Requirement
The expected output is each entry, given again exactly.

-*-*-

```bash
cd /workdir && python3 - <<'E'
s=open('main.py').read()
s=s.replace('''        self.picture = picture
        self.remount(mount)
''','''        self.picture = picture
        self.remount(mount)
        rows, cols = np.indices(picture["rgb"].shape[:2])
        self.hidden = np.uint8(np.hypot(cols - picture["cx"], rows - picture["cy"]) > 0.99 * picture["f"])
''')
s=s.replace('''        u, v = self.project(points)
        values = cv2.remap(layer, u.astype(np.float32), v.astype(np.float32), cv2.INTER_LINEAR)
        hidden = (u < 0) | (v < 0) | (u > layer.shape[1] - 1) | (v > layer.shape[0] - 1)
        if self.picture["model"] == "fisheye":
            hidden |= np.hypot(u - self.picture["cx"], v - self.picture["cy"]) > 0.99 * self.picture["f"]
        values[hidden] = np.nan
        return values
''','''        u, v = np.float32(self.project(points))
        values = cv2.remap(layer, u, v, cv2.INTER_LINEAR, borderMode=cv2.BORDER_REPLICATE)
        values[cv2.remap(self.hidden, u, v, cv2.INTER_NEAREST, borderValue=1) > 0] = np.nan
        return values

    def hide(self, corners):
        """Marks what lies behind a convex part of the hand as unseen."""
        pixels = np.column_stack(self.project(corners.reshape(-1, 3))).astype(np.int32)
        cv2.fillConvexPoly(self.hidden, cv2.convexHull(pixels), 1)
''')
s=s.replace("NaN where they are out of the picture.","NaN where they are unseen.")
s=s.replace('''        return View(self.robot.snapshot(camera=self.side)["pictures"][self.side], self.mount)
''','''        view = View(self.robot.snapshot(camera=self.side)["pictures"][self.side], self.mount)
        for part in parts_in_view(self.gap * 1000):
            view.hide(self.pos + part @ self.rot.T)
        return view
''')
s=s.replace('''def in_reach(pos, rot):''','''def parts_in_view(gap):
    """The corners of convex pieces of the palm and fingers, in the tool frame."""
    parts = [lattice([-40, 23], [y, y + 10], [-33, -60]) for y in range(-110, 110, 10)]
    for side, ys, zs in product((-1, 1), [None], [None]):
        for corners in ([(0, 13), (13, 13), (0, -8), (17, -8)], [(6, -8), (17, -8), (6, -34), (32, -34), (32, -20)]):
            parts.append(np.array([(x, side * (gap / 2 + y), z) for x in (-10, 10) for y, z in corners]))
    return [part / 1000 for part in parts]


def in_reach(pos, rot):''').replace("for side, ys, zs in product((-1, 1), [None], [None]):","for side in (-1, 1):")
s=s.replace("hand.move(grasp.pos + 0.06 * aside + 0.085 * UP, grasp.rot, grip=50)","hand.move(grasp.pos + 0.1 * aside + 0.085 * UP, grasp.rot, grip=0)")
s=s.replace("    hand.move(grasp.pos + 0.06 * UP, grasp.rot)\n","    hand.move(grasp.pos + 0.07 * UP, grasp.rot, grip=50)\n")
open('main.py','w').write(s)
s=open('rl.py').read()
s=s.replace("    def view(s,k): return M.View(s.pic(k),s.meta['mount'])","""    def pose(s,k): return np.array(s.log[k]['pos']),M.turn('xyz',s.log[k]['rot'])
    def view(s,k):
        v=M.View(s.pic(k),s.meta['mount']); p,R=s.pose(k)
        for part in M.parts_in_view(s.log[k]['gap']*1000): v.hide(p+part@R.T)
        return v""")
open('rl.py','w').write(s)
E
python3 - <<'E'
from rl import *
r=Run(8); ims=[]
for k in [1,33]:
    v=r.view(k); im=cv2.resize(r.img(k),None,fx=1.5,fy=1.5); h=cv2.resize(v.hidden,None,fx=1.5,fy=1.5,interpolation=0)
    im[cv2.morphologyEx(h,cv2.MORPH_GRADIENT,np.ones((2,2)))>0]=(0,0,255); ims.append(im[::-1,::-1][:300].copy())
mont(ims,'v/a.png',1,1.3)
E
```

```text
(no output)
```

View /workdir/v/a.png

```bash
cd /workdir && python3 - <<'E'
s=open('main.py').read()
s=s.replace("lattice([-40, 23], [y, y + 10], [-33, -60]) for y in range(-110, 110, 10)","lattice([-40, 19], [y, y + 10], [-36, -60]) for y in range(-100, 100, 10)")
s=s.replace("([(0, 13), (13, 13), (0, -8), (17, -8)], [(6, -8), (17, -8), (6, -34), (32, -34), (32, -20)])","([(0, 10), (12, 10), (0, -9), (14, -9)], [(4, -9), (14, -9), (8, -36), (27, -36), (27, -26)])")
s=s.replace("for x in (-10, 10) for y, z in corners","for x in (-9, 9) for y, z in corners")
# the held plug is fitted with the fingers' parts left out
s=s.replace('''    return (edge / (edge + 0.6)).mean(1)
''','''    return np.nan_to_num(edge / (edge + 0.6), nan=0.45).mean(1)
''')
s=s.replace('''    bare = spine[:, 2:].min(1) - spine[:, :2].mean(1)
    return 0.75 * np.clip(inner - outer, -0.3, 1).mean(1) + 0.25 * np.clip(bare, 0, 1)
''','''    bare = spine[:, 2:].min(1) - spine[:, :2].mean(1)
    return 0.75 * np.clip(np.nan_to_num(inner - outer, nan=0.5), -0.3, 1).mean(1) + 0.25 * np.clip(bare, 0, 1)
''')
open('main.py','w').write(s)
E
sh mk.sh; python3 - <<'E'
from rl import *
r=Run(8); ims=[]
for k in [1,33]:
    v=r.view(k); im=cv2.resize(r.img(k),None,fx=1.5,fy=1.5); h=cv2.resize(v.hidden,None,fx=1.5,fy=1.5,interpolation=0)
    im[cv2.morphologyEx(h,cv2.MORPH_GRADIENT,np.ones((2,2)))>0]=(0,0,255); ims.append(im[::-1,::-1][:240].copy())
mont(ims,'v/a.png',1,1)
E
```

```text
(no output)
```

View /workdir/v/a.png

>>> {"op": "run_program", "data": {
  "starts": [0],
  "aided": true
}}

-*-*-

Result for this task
```bash
cd /workdir && python3 - <<'E'
s=open('main.py').read()
s=s.replace('''        self.picture = picture
        self.remount(mount)
''','''        self.picture = picture
        self.remount(mount)
        rows, cols = np.indices(picture["rgb"].shape[:2])
        self.hidden = np.uint8(np.hypot(cols - picture["cx"], rows - picture["cy"]) > 0.99 * picture["f"])
''')
s=s.replace('''        u, v = self.project(points)
        values = cv2.remap(layer, u.astype(np.float32), v.astype(np.float32), cv2.INTER_LINEAR)
        hidden = (u < 0) | (v < 0) | (u > layer.shape[1] - 1) | (v > layer.shape[0] - 1)
        if self.picture["model"] == "fisheye":
            hidden |= np.hypot(u - self.picture["cx"], v - self.picture["cy"]) > 0.99 * self.picture["f"]
        values[hidden] = np.nan
        return values
''','''        u, v = np.float32(self.project(points))
        values = cv2.remap(layer, u, v, cv2.INTER_LINEAR, borderMode=cv2.BORDER_REPLICATE)
        values[cv2.remap(self.hidden, u, v, cv2.INTER_NEAREST, borderValue=1) > 0] = np.nan
        return values

    def hide(self, corners):
        """Marks what lies behind a convex part of the hand as unseen."""
        pixels = np.column_stack(self.project(corners.reshape(-1, 3))).astype(np.int32)
        cv2.fillConvexPoly(self.hidden, cv2.convexHull(pixels), 1)
''')
s=s.replace("NaN where they are out of the picture.","NaN where they are unseen.")
s=s.replace('''        return View(self.robot.snapshot(camera=self.side)["pictures"][self.side], self.mount)
''','''        view = View(self.robot.snapshot(camera=self.side)["pictures"][self.side], self.mount)
        for part in parts_in_view(self.gap * 1000):
            view.hide(self.pos + part @ self.rot.T)
        return view
''')
s=s.replace('''def in_reach(pos, rot):''','''def parts_in_view(gap):
    """The corners of convex pieces of the palm and fingers, in the tool frame."""
    parts = [lattice([-40, 23], [y, y + 10], [-33, -60]) for y in range(-110, 110, 10)]
    for side, ys, zs in product((-1, 1), [None], [None]):
        for corners in ([(0, 13), (13, 13), (0, -8), (17, -8)], [(6, -8), (17, -8), (6, -34), (32, -34), (32, -20)]):
            parts.append(np.array([(x, side * (gap / 2 + y), z) for x in (-10, 10) for y, z in corners]))
    return [part / 1000 for part in parts]


def in_reach(pos, rot):''').replace("for side, ys, zs in product((-1, 1), [None], [None]):","for side in (-1, 1):")
s=s.replace("hand.move(grasp.pos + 0.06 * aside + 0.085 * UP, grasp.rot, grip=50)","hand.move(grasp.pos + 0.1 * aside + 0.085 * UP, grasp.rot, grip=0)")
s=s.replace("    hand.move(grasp.pos + 0.06 * UP, grasp.rot)\n","    hand.move(grasp.pos + 0.07 * UP, grasp.rot, grip=50)\n")
open('main.py','w').write(s)
s=open('rl.py').read()
s=s.replace("    def view(s,k): return M.View(s.pic(k),s.meta['mount'])","""    def pose(s,k): return np.array(s.log[k]['pos']),M.turn('xyz',s.log[k]['rot'])
    def view(s,k):
        v=M.View(s.pic(k),s.meta['mount']); p,R=s.pose(k)
        for part in M.parts_in_view(s.log[k]['gap']*1000): v.hide(p+part@R.T)
        return v""")
open('rl.py','w').write(s)
E
python3 - <<'E'
from rl import *
r=Run(8); ims=[]
for k in [1,33]:
    v=r.view(k); im=cv2.resize(r.img(k),None,fx=1.5,fy=1.5); h=cv2.resize(v.hidden,None,fx=1.5,fy=1.5,interpolation=0)
    im[cv2.morphologyEx(h,cv2.MORPH_GRADIENT,np.ones((2,2)))>0]=(0,0,255); ims.append(im[::-1,::-1][:300].copy())
mont(ims,'v/a.png',1,1.3)
E
```

```text
(no output)
```

View /workdir/v/a.png

```bash
cd /workdir && python3 - <<'E'
s=open('main.py').read()
s=s.replace("lattice([-40, 23], [y, y + 10], [-33, -60]) for y in range(-110, 110, 10)","lattice([-40, 19], [y, y + 10], [-36, -60]) for y in range(-100, 100, 10)")
s=s.replace("([(0, 13), (13, 13), (0, -8), (17, -8)], [(6, -8), (17, -8), (6, -34), (32, -34), (32, -20)])","([(0, 10), (12, 10), (0, -9), (14, -9)], [(4, -9), (14, -9), (8, -36), (27, -36), (27, -26)])")
s=s.replace("for x in (-10, 10) for y, z in corners","for x in (-9, 9) for y, z in corners")
# the held plug is fitted with the fingers' parts left out
s=s.replace('''    return (edge / (edge + 0.6)).mean(1)
''','''    return np.nan_to_num(edge / (edge + 0.6), nan=0.45).mean(1)
''')
s=s.replace('''    bare = spine[:, 2:].min(1) - spine[:, :2].mean(1)
    return 0.75 * np.clip(inner - outer, -0.3, 1).mean(1) + 0.25 * np.clip(bare, 0, 1)
''','''    bare = spine[:, 2:].min(1) - spine[:, :2].mean(1)
    return 0.75 * np.clip(np.nan_to_num(inner - outer, nan=0.5), -0.3, 1).mean(1) + 0.25 * np.clip(bare, 0, 1)
''')
open('main.py','w').write(s)
E
sh mk.sh; python3 - <<'E'
from rl import *
r=Run(8); ims=[]
for k in [1,33]:
    v=r.view(k); im=cv2.resize(r.img(k),None,fx=1.5,fy=1.5); h=cv2.resize(v.hidden,None,fx=1.5,fy=1.5,interpolation=0)
    im[cv2.morphologyEx(h,cv2.MORPH_GRADIENT,np.ones((2,2)))>0]=(0,0,255); ims.append(im[::-1,::-1][:240].copy())
mont(ims,'v/a.png',1,1)
E
```

```text
(no output)
```

View /workdir/v/a.png

>>> {"op": "run_program", "data": {
  "starts": [0],
  "aided": true
}}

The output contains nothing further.